From 2018 to 2020, YRD witnesses a modest increase in overall coupling degree, with 68.3% of cities experiencing an upward trend, indicating a growing interdependence between ODIAC-CE and EVCI density. The interdependence increases significantly in both the eastern and southern regions of the YRD. In the years 2018 and 2020, a total of 30 cities, including Shanghai, Nanjing, Suzhou, Hefei, and Jinhua, consistently exhibits a pattern of high or extremely high coupling. Hereafter referred to as Case_C1, it comprises 73.2% of all cities studied. In addition, six cities, including Wuxi and Ningbo, transition from moderate coupling to high or extremely high coupling (Case_C2). Conversely, Ma’anshan exhibits the opposite trend (Case_C3). Huainan, Tongling, and Ningbo consistently remain in a low coupling category (Case_C4) while Huaibei remains in a moderate coupling category (Case_C5).
When categorized by urban scale, both megacity and supercity fall under Case_C1. Among large cities, 64.3% are assigned to Case_C1 while 35.7% are categorized under Case_C2. Within the category of medium-sized cities, a significant 71.4% are designated as Case_C1 while 14.3% fall into Case_C3 and Case_C4, respectively.
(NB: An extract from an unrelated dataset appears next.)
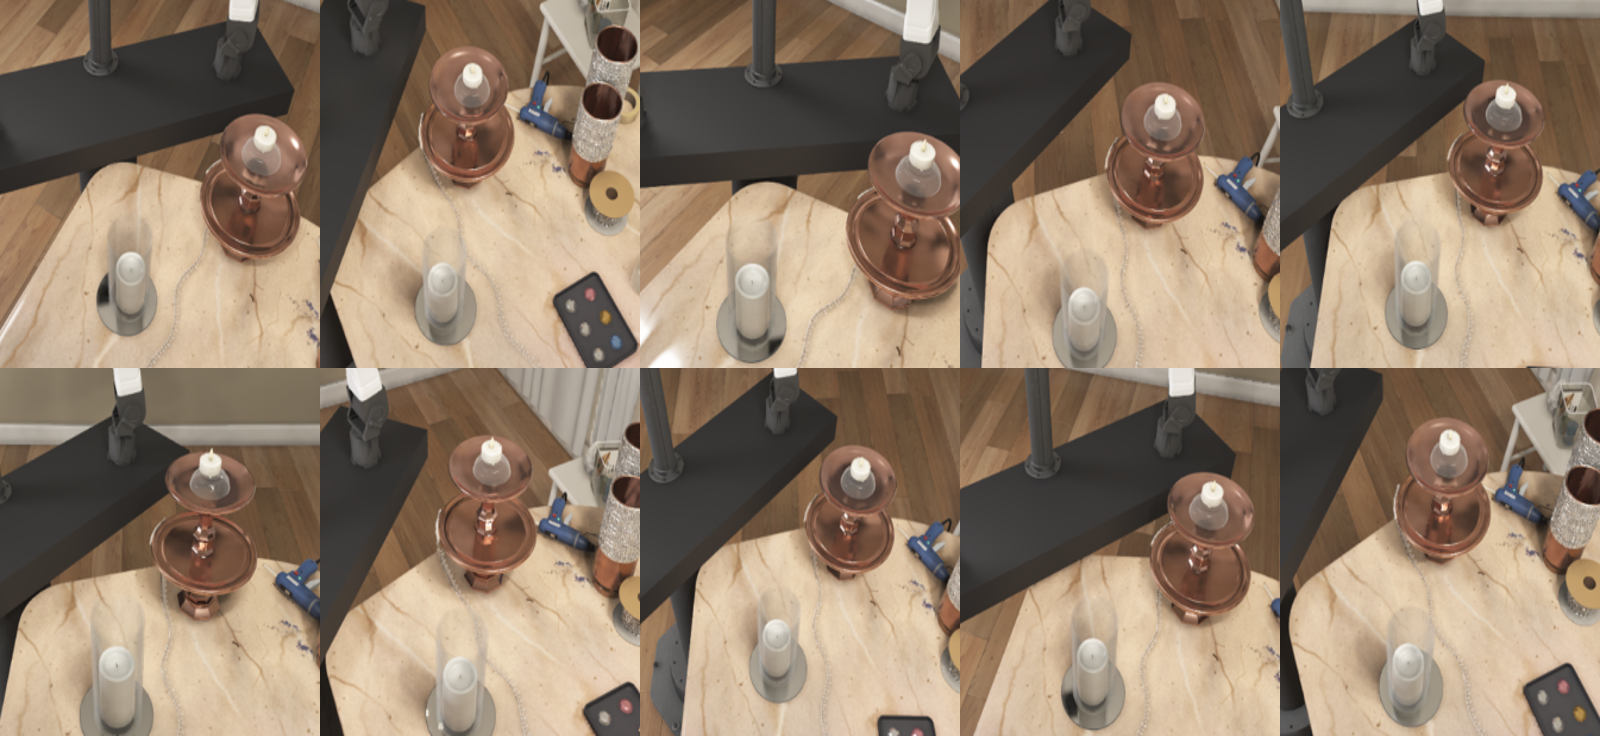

As for small cities, a substantial 77.8% are classified under Case_C1, 11.1% align with Case_C4, while 5.6% are distributed into Case_C2 and Case_C5, respectively.
The coupling coordination degree (D) plays a pivotal role in assessing balance and alignment between EVCI density and ODIAC-CE, determining how effectively the components work together and whether their interactions are optimized for the system’s efficiency. A high coupling coordination degree suggests that the interdependencies are well-managed and contribute positively to the system’s overall functionality. As shown in Figure 4, there is a notable decreasing trend in D as the hierarchy of urban scales moves down. The D is divided into five levels (see Table 1): extreme imbalance (0.0 < D ≤ 0.2), imbalance (0.2 < D ≤ 0.4), primary coordination (0.4 < D ≤ 0.6), intermediate coordination (0.6 < D ≤ 0.8), and quality coordination (0.8 < D ≤ 1).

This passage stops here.